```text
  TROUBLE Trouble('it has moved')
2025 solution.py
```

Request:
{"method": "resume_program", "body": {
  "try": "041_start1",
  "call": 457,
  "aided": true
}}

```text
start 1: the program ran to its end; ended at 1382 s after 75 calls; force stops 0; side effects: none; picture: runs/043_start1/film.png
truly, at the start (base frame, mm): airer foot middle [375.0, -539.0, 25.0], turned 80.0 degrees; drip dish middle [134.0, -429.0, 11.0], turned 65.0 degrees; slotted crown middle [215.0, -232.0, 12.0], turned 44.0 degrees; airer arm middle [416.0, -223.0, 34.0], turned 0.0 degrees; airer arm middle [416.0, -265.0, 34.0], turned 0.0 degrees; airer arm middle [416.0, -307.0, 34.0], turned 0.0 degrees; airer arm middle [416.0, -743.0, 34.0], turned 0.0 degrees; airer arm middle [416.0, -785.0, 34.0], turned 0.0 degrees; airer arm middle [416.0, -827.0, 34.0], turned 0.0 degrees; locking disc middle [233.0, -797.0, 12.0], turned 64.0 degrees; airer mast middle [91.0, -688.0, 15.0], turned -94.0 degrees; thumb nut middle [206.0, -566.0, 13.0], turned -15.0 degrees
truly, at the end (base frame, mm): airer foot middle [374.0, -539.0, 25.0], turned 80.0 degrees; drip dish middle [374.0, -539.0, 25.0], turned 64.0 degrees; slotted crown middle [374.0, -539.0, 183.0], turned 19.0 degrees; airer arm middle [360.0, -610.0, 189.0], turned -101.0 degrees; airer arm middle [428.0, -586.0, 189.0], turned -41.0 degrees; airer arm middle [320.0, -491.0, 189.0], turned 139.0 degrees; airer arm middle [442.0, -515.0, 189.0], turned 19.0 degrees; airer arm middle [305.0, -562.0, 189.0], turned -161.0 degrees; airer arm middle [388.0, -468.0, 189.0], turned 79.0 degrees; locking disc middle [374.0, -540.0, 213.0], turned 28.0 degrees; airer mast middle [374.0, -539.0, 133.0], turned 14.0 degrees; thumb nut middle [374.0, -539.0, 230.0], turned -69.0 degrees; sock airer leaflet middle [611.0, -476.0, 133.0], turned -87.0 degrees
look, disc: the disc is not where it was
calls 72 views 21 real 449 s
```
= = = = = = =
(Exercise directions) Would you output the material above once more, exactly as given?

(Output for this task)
```text
  TROUBLE Trouble('it has moved')
2025 solution.py
```

Request:
{"method": "resume_program", "body": {
  "try": "041_start1",
  "call": 457,
  "aided": true
}}

```text
start 1: the program ran to its end; ended at 1382 s after 75 calls; force stops 0; side effects: none; picture: runs/043_start1/film.png
truly, at the start (base frame, mm): airer foot middle [375.0, -539.0, 25.0], turned 80.0 degrees; drip dish middle [134.0, -429.0, 11.0], turned 65.0 degrees; slotted crown middle [215.0, -232.0, 12.0], turned 44.0 degrees; airer arm middle [416.0, -223.0, 34.0], turned 0.0 degrees; airer arm middle [416.0, -265.0, 34.0], turned 0.0 degrees; airer arm middle [416.0, -307.0, 34.0], turned 0.0 degrees; airer arm middle [416.0, -743.0, 34.0], turned 0.0 degrees; airer arm middle [416.0, -785.0, 34.0], turned 0.0 degrees; airer arm middle [416.0, -827.0, 34.0], turned 0.0 degrees; locking disc middle [233.0, -797.0, 12.0], turned 64.0 degrees; airer mast middle [91.0, -688.0, 15.0], turned -94.0 degrees; thumb nut middle [206.0, -566.0, 13.0], turned -15.0 degrees
truly, at the end (base frame, mm): airer foot middle [374.0, -539.0, 25.0], turned 80.0 degrees; drip dish middle [374.0, -539.0, 25.0], turned 64.0 degrees; slotted crown middle [374.0, -539.0, 183.0], turned 19.0 degrees; airer arm middle [360.0, -610.0, 189.0], turned -101.0 degrees; airer arm middle [428.0, -586.0, 189.0], turned -41.0 degrees; airer arm middle [320.0, -491.0, 189.0], turned 139.0 degrees; airer arm middle [442.0, -515.0, 189.0], turned 19.0 degrees; airer arm middle [305.0, -562.0, 189.0], turned -161.0 degrees; airer arm middle [388.0, -468.0, 189.0], turned 79.0 degrees; locking disc middle [374.0, -540.0, 213.0], turned 28.0 degrees; airer mast middle [374.0, -539.0, 133.0], turned 14.0 degrees; thumb nut middle [374.0, -539.0, 230.0], turned -69.0 degrees; sock airer leaflet middle [611.0, -476.0, 133.0], turned -87.0 degrees
look, disc: the disc is not where it was
calls 72 views 21 real 449 s
```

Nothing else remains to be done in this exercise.